8-K/A 1 d150891d8ka.htm 8-K/A 8-K/A





Washington, D.C. 20549




(Amendment No. 1)




Pursuant to Section 13 or 15(d) of

The Securities Exchange Act of 1934

Date of Report (Date of earliest event reported): February 2, 2016



Yahoo! Inc.

(Exact name of registrant as specified in its charter)




Delaware   000-28018   77-0398689
(State or other jurisdiction   (Commission   (I.R.S. Employer
of incorporation)   File Number)   Identification No.)


701 First Avenue  
Sunnyvale, California   94089
(Address of principal executive offices)   (Zip Code)

Registrant’s telephone number, including area code: (408) 349-3300

Not Applicable

(Former name or former address, if changed since last report.)



Check the appropriate box below if the Form 8-K filing is intended to simultaneously satisfy the filing obligation of the registrant under any of the following provisions:


¨ Written communications pursuant to Rule 425 under the Securities Act (17 CFR 230.425)


¨ Soliciting material pursuant to Rule 14a-12 under the Exchange Act (17 CFR 240.14a-12)


¨ Pre-commencement communications pursuant to Rule 14d-2(b) under the Exchange Act (17 CFR 240.14d-2(b))


¨ Pre-commencement communications pursuant to Rule 13e-4(c) under the Exchange Act (17 CFR 240.13e-4(c))




Preliminary Note:

This Form 8-K/A amends and updates the disclosures made in the Form 8-K filed by Yahoo! Inc. (the “Company”) on February 2, 2016 (the “Original 8-K”).


Item 2.05 Costs Associated with Exit or Disposal Activities

On February 2, 2016, the Company filed the Original 8-K disclosing that it had begun notifying employees impacted by its plans to reduce the Company’s workforce by 15 percent by the end of 2016 and to exit five offices in Dubai, Mexico City, Buenos Aires, Madrid and Milan, subject to applicable laws and consultation processes. At the time of the filing of the Original 8-K, the Company reported that it was unable to estimate the pre-tax cash and non-cash charges and total charges it expected to incur in connection with this action. The Company further subsequently announced that it will also be closing its office in Burbank, California.

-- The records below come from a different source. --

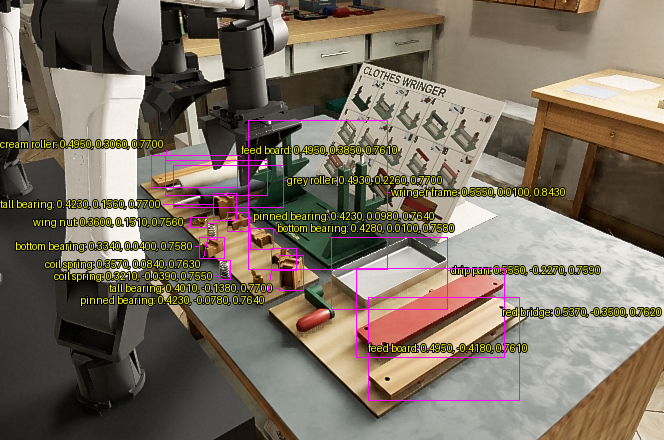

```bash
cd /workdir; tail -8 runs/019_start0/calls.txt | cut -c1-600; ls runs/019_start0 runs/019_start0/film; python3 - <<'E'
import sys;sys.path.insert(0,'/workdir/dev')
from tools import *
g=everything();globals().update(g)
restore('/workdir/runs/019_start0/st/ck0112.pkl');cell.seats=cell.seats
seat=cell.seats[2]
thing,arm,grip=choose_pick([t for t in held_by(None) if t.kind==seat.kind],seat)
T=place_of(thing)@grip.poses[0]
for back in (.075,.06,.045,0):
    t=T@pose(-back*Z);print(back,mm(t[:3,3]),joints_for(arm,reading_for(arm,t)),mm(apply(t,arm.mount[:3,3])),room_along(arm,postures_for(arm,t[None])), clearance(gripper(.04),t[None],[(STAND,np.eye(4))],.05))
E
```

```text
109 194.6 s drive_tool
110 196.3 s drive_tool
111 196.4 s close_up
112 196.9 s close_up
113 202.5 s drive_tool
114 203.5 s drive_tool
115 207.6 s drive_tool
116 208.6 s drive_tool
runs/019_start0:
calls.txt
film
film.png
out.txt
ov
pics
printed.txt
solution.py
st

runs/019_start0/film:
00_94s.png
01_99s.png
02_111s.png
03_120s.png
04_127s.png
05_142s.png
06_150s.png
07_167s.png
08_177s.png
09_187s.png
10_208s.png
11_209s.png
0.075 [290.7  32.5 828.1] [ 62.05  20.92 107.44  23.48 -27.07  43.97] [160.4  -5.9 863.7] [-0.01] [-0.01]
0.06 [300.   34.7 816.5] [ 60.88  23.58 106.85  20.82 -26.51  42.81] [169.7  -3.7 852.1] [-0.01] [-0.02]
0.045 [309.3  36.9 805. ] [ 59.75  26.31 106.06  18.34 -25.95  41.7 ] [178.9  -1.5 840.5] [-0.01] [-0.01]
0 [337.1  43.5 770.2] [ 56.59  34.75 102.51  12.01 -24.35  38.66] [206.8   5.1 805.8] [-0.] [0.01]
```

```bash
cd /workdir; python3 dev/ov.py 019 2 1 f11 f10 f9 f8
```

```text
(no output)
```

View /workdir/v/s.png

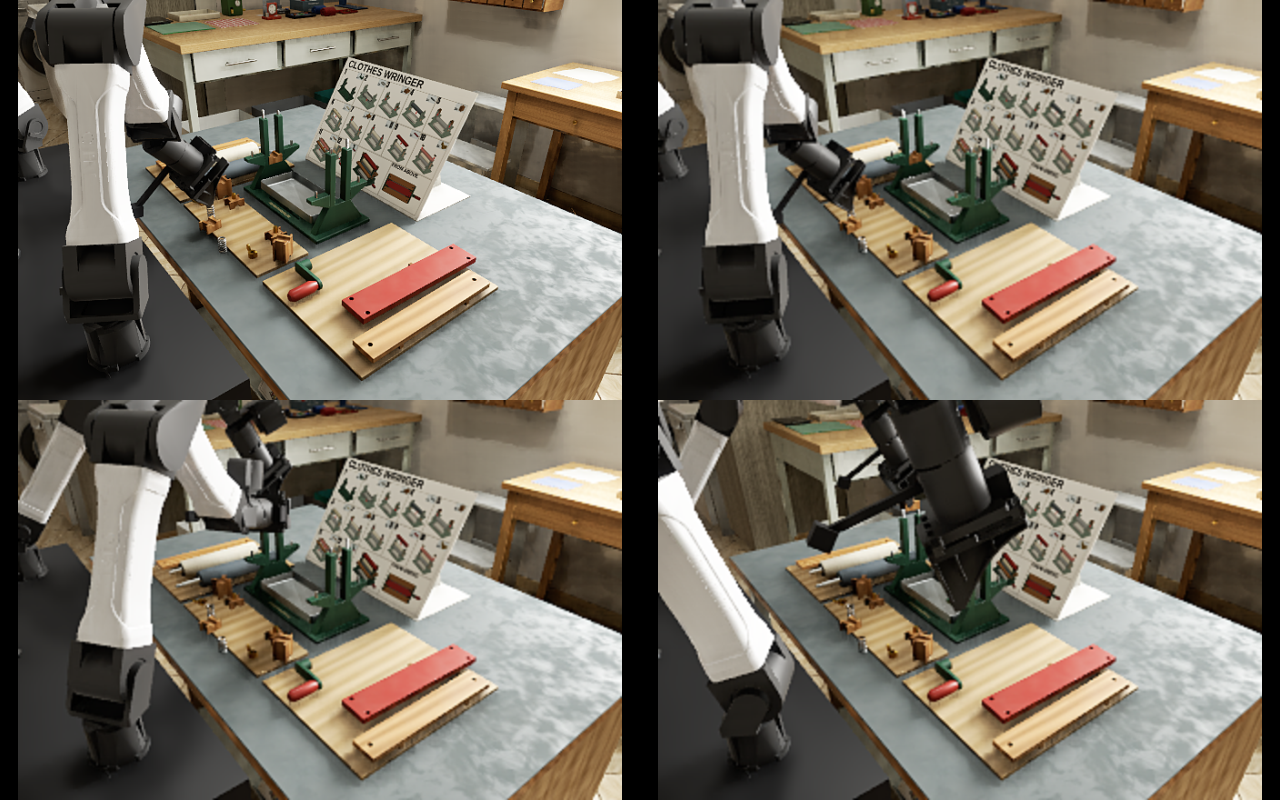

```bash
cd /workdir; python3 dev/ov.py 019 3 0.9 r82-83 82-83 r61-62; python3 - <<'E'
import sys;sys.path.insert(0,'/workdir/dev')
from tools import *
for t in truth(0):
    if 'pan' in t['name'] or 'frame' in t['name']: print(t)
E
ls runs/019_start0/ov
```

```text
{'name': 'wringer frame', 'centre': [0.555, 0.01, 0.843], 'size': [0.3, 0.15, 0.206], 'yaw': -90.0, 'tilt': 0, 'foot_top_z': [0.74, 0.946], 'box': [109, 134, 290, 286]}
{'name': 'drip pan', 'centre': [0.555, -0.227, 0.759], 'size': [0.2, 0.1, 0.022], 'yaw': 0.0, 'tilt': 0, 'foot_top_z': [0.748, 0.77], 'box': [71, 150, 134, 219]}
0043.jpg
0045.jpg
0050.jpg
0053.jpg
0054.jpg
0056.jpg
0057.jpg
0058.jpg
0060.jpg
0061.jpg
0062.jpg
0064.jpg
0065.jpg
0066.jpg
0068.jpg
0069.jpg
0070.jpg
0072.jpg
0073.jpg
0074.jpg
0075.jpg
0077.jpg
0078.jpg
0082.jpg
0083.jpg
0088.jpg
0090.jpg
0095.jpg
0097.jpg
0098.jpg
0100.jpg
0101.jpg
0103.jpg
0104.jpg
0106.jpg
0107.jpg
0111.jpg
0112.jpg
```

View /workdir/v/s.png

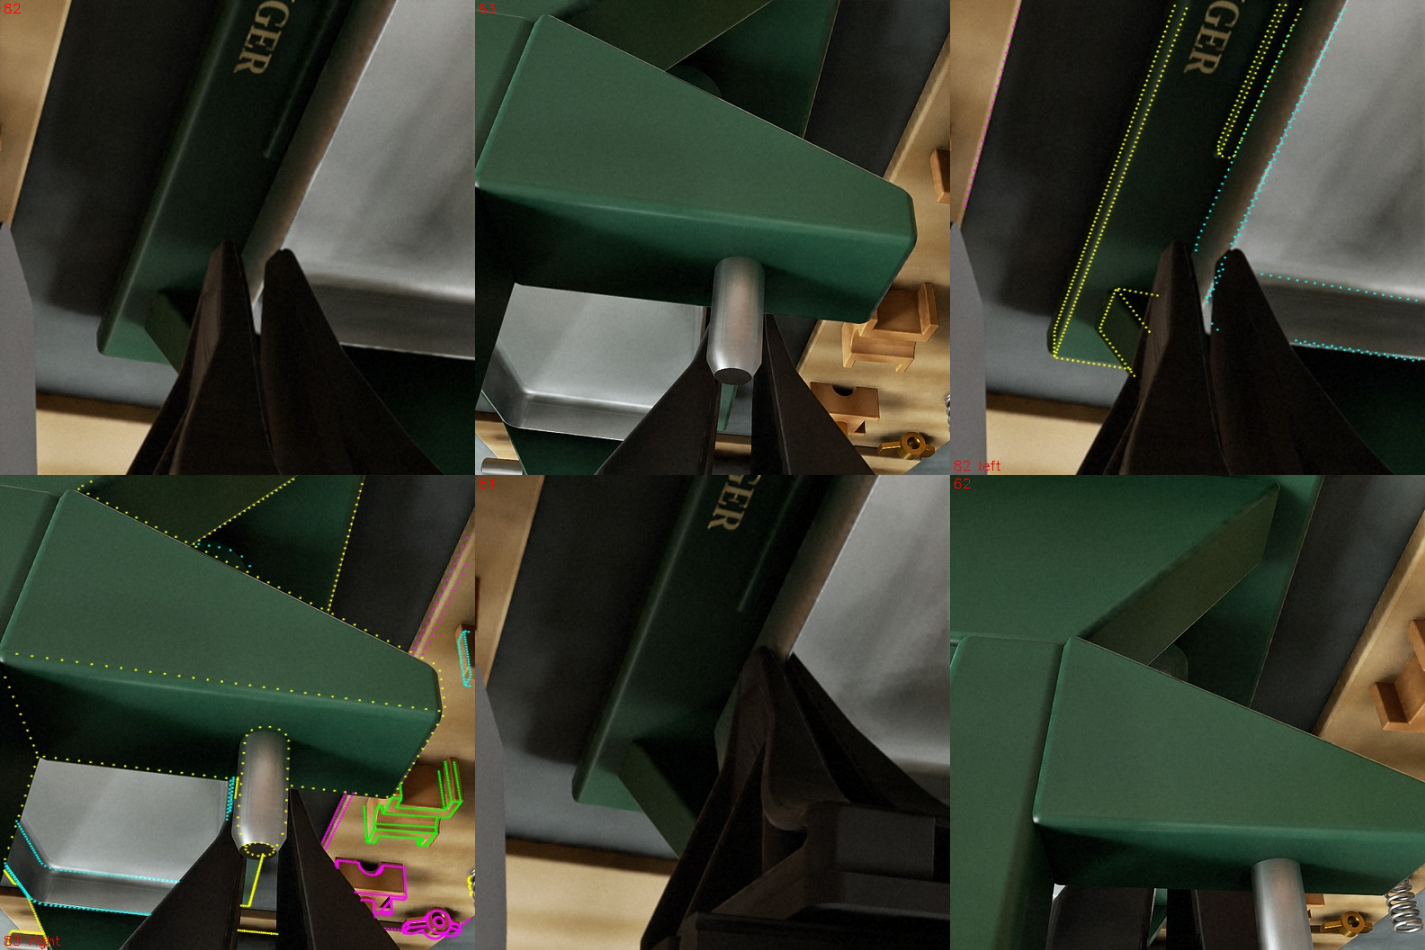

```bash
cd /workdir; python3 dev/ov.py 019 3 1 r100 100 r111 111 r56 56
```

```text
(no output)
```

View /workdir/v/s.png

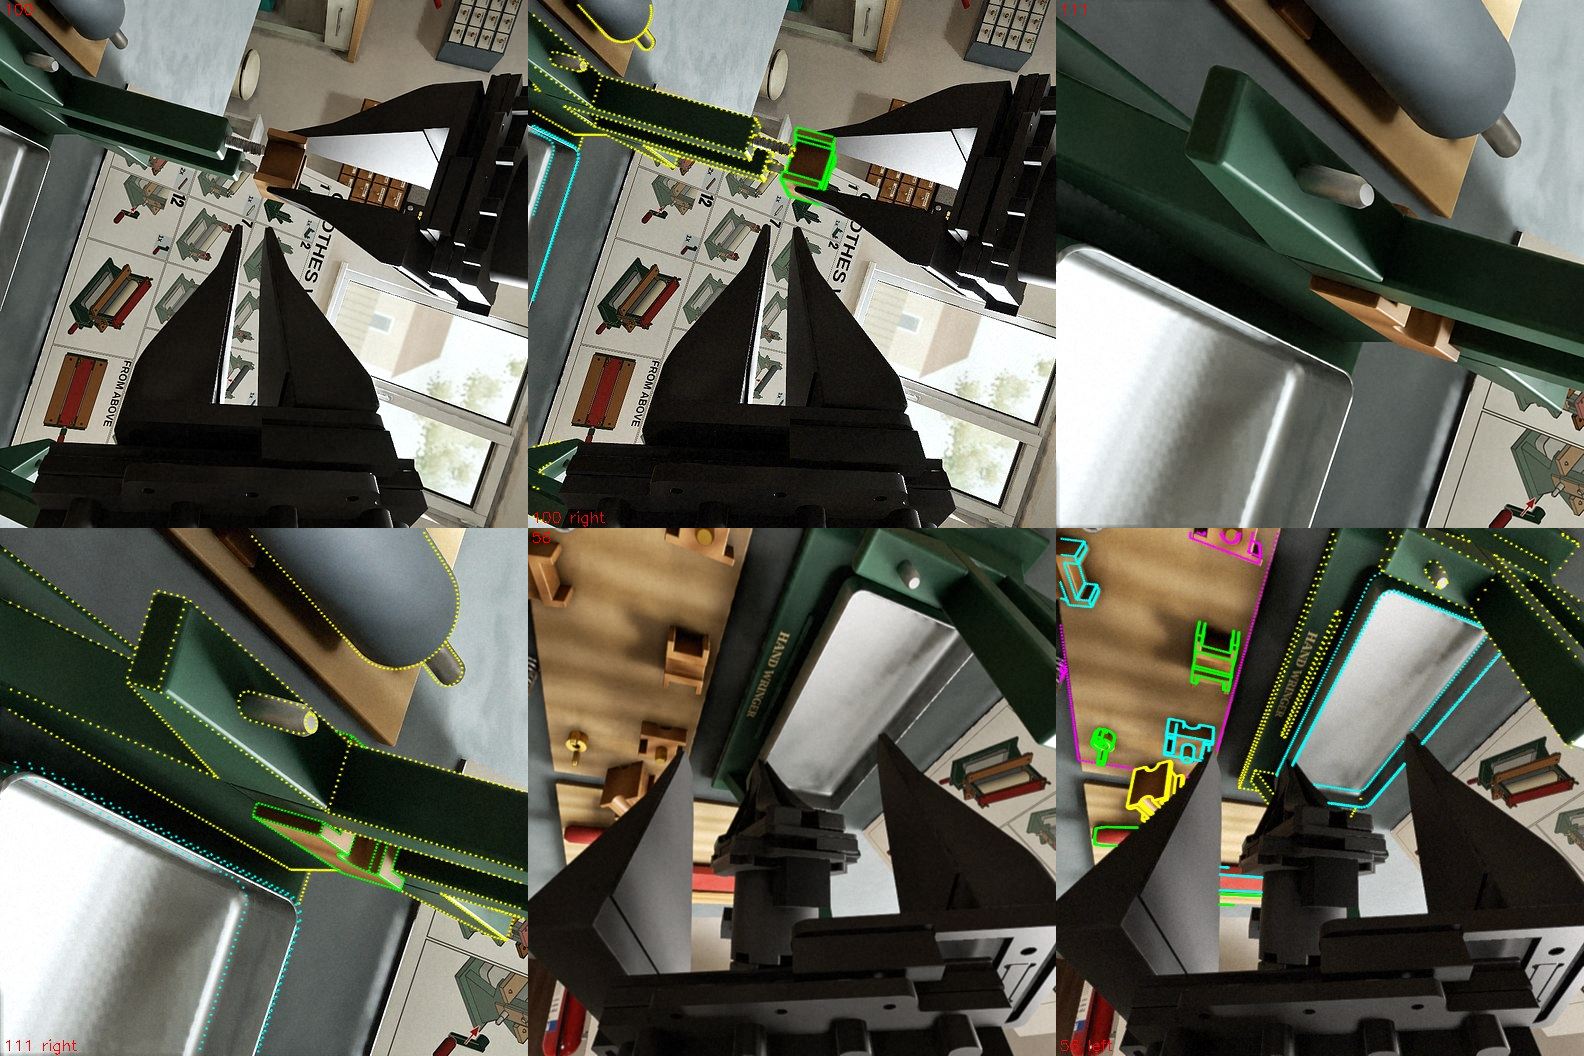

The Company now estimates that it will incur pre-tax cash charges of $40 million to $48 million for severance pay expenses and related cash expenditures. The Company estimates that it will incur pre-tax cash charges of $17 million to $21 million related to the consolidation and exit of facilities related to non-cancelable lease costs and other related costs. Non-cancelable lease costs were determined based on the present value of remaining lease payments reduced by estimated sublease income. In addition, the Company estimates that it will incur pre-tax non-cash charges of $6 million to $8 million related to stock-based compensation expense and $1 million related to impairment costs. The Company estimates that it will incur a total of $64 million to $78 million in pre-tax charges, as discussed above, in connection with the planned action.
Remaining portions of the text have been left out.